Distribution Dispatch Control Center (DDCC)
Introduction of DDCC
The term Distribution Automation generally includes distribution monitoring systems, feeder automation, demand-side management, automatic meter reading, and automatic charting. TPC has been committed to distribution automation since 1992. After more than ten years of hard work, several automation systems such as distribution monitoring systems, feeder automation, and AM / FM map information systems have implemented. These systems are usually provided by different manufacturers and have different functions. Based on the experience gained from previous pilot systems, TPC has formulated its guidelines for future automation of power distribution and will continue to promote several automated feeders from 2003 to 2027 in order to provide fault detection, isolation, and restoration (FDIR) function.
At present, there are 21 Siemens systems and 1 SNC Lavalin system in operation. These systems have been implemented since 2004 and are designed to manage 22kV and 11kV distribution feeders in Taiwan.
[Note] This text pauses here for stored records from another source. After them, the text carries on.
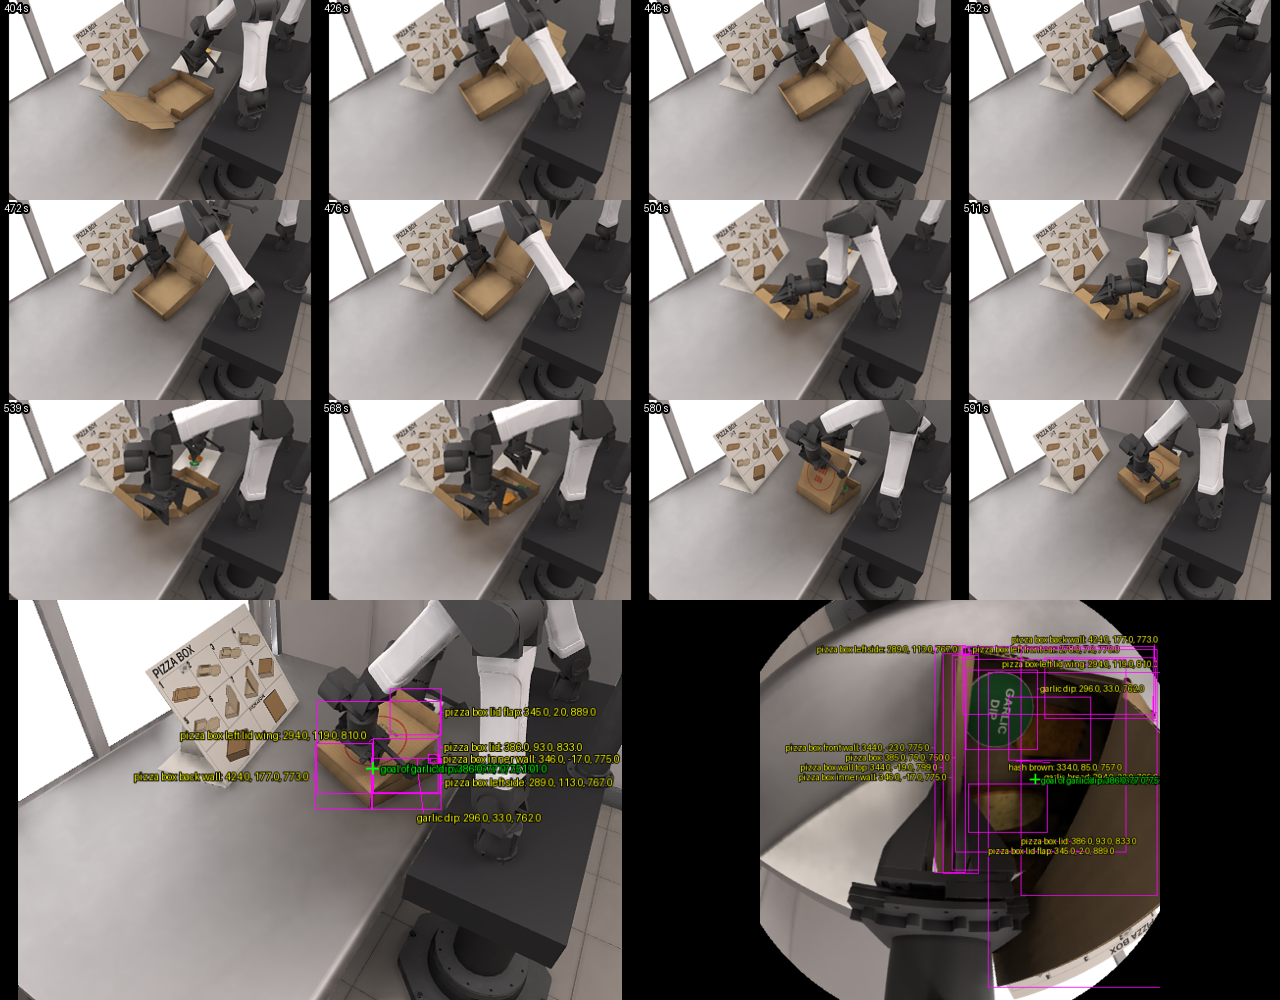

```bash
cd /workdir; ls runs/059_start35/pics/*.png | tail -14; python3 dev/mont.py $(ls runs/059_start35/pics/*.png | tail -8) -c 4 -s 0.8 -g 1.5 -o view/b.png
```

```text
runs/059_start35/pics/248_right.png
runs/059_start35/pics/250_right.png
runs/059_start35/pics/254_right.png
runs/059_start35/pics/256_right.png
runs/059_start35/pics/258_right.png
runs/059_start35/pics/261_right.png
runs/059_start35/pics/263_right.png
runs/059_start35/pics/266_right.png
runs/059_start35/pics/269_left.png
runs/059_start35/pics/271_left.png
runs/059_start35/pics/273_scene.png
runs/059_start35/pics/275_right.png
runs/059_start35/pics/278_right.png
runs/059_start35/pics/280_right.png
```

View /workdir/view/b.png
The DDCS mainly provides SCADA and FDIR function, and has geographic map data processing capabilities, and provides complete operation screens and dispatching information for dispatchers. During an event, it can assist dispatchers to quickly resume power recovery in the upstream and downstream healthy sections. The expansion capacity provided by the system can be included in the automation range of feeders and substations in the entire area. Various types of normally open or normally closed-loop substation information terminal equipment (FRTU) and feeder information terminal equipment (FTU) installed on the site to collect data from the field. Functions of the DDCS are listed below:
(1) SCADA Function
- Monitor and control of automated switches, and devices within substation
- Map type display for electrical network topology
- SCADA provides GIS display for operation
(2) Device Location Function
- Easily navigate to required display from alarm event list, equipment tag, road name, landmark, etc.
(3) Feeder Schematic Display (SLD)
- Feeder schematic display based on electrical network topology
- Circuit Breaker status on feeder schematic display based on electrical network topology
- Circuit Breaker operation display with integrated information
(4) FDIR Function
- Automatic/manual fault location detection, isolation, upstream restoration and provide resupply switching procedures
- FDIR function can be inhibited for whole system / per substation / per feeder based on:
*Natural disaster: Inhibit FDIR for whole system
*Substation/Main TR maintenance: Inhibit FDIR for feeders under maintenance
*Faulty handling: Inhibit FDIR for faulty feeder or tag FCB to prevent close
- Simulation for fault restoration solutions
*Simulate BUS fault (Main TR fault) and calculate restoration solution
- FDCS FDIR calculation based on open loop design
*FDIR is inhibited for closed loop system
*Plan to include fault current direction determination to enhance FDIR function
(5) Database incremental update and information exchange
- Software will check the updates in OMS and export into supported format to import into FDCS database.
- Circuit breaker status in FDCS can feedback to OMS system.
(6) Various Communication Protocols Support
- ICCP communication (between DDCS and FDCS)
- FTP (OMS/DMMS and FDCS file exchange)
- NTP (Time Synchronization)
- DNP3(i) (Communication with downstream devices)
- TCP/IP (10/100/1000Mbps) and UDP (Communication with devices)
(7) Software Version Control
Tangible Achievements of Feeder Automation and Automatic Switching
According to the targets set by the Energy Bureau, TPC should complete an average of 400 automated switches for monitoring each year from 2012 to 2030. The cumulative number of automated feeders has reached 7,590 by 2019, and the penetration rate accounts for 75.22%, the number of feeder automatic line switches that have been included in the monitoring is 25,020, accounting for 46.58% of the feeder trunk switches (four underground trunk switches and overhead high-voltage load on-off switches).
The establishment of automatic switches for real-time status monitoring, remote power measurement, and remote operation can reduce manual field operations, speed up the time of resumption of electricity, reduce operating costs and improve worker safety. According to statistics, from 2007 to 2018, the number of switching operations due to power failures increased from 230 to 6,585, and the number of work maintenance operations increased from 6,493 to 54,915. In the past years, the average power outage of total users has been reduced. From 2007 to 2018, the distribution rate of automatic feeders increased from 25.52% to 73.56%. Reduced power outages per user in high-efficiency areas increased from an average of 2.67 minutes to 9.02 minutes. With automated switching, operators can immediately understand the situation and dispatch distribution feeders, quickly isolate points of failure, reduce the scope of power outages, and significantly reduce the time it takes for personnel to go to the site for repair and restore power.